PM’s “level of political courage” given B-

Former president Cavaco Silva pens blistering column in Público

ormer President of the Republic Cavaco Silva has written another of his damning opinion columns in Público today, giving prime minister António Costa a B- in relation to political courage. 

The former centre-right head of State (who, it has to be said, has a habit of popping up with damning opinion columns) considers that the last six years under PS Socialists have shown “an aversion” to any policies involving the structural changes Portugal so sorely needs.

A few months shy of his 83rd birthday, Cavaco Silva maintains that measures necessary to make Portugal relevant on the European stage (ie with an above average rate of growth when compared to other Member States) require “political power free from ideological preconceptions, with a vision for the future, ready to face obstacles put up by the defensive forces of the ‘status quo’, and determined to realise profound structural reforms, without fear of short-term unpopularity”.

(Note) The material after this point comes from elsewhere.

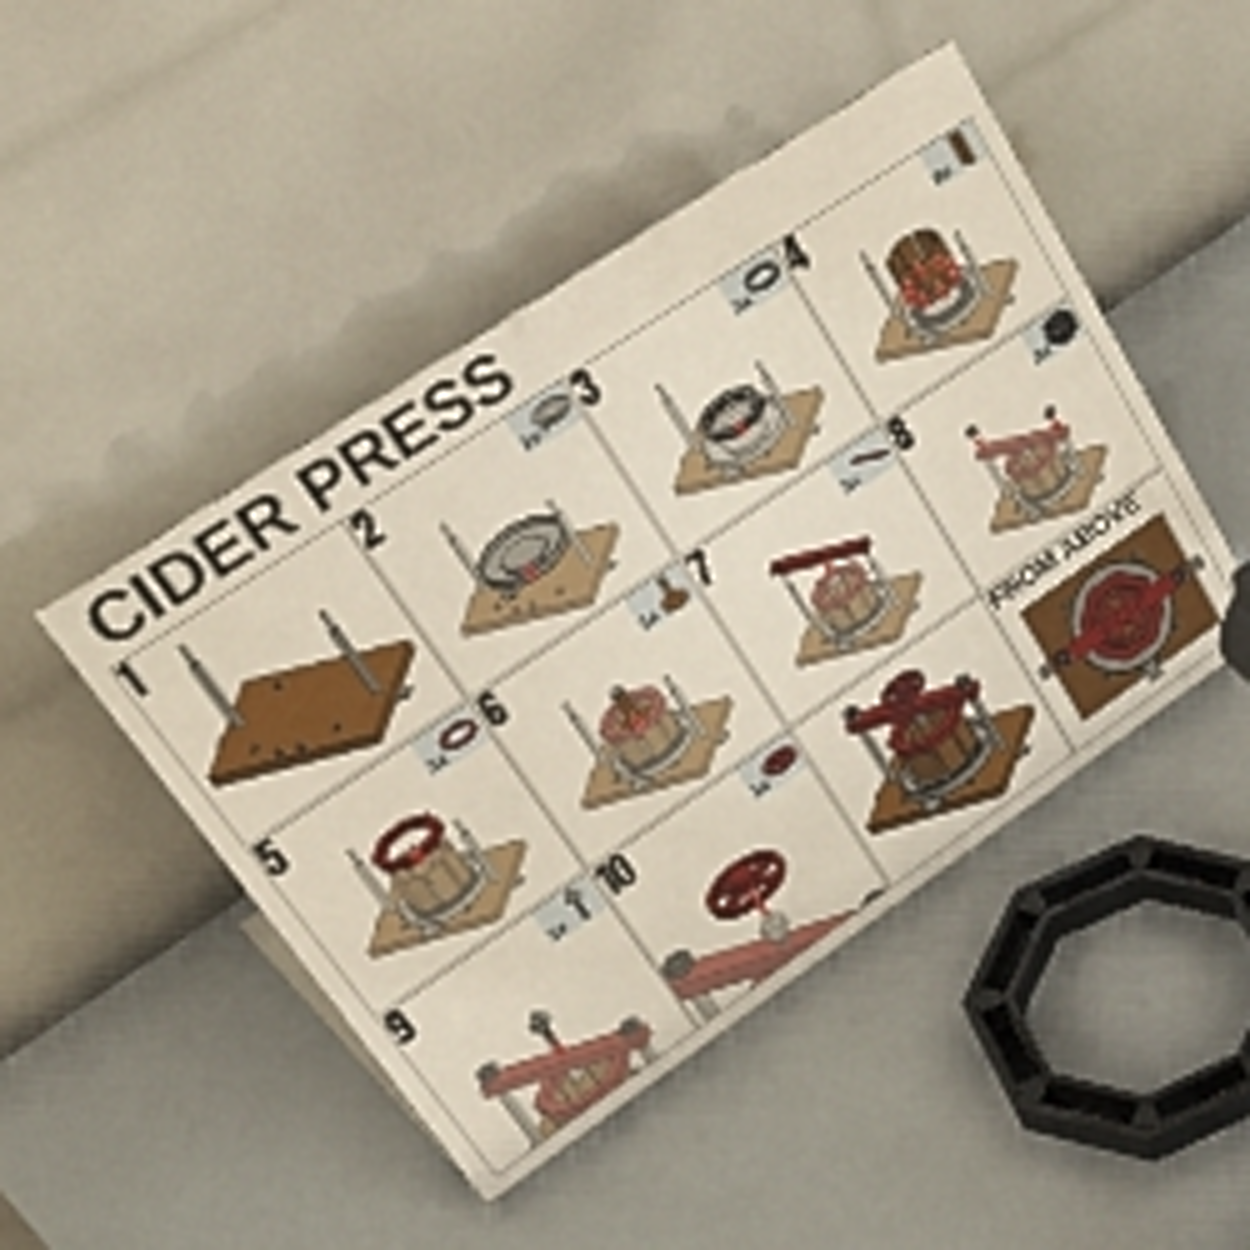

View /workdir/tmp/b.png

Without this level of ‘political courage’, the former president believes Portugal will “remain a country of minimum salaries, from which the most qualified young people emigrate in order to improve their lives”. A country with “an impoverished middle class, old age pensions that give no kind of dignity in retirement, an elevated risk of poverty, social exclusion and with sub-standard public services”.

According to Cavaco Silva, Portugal will remain in the rut it has been in for many years now with another four-and-a-half years of PS Socialism: “Rhetoric and lies do not produce wealth”, he says.

The context of this latest opinion article comes as regular television commentator Luís Marques Mendes has been explaining how Portugal has been slipping backwards in terms of GDP with regard to other Member States for the last decade (actually being overtaken by countries that joined the EU relatively recently).

The latest economies to overtake Portugal have been Poland and Hungary. The aim, says Cavco, should be to claw our way back to somewhere between 10th to 15th place by 2030 – but that won’t happen, he maintains, with a leader with “very low” political courage.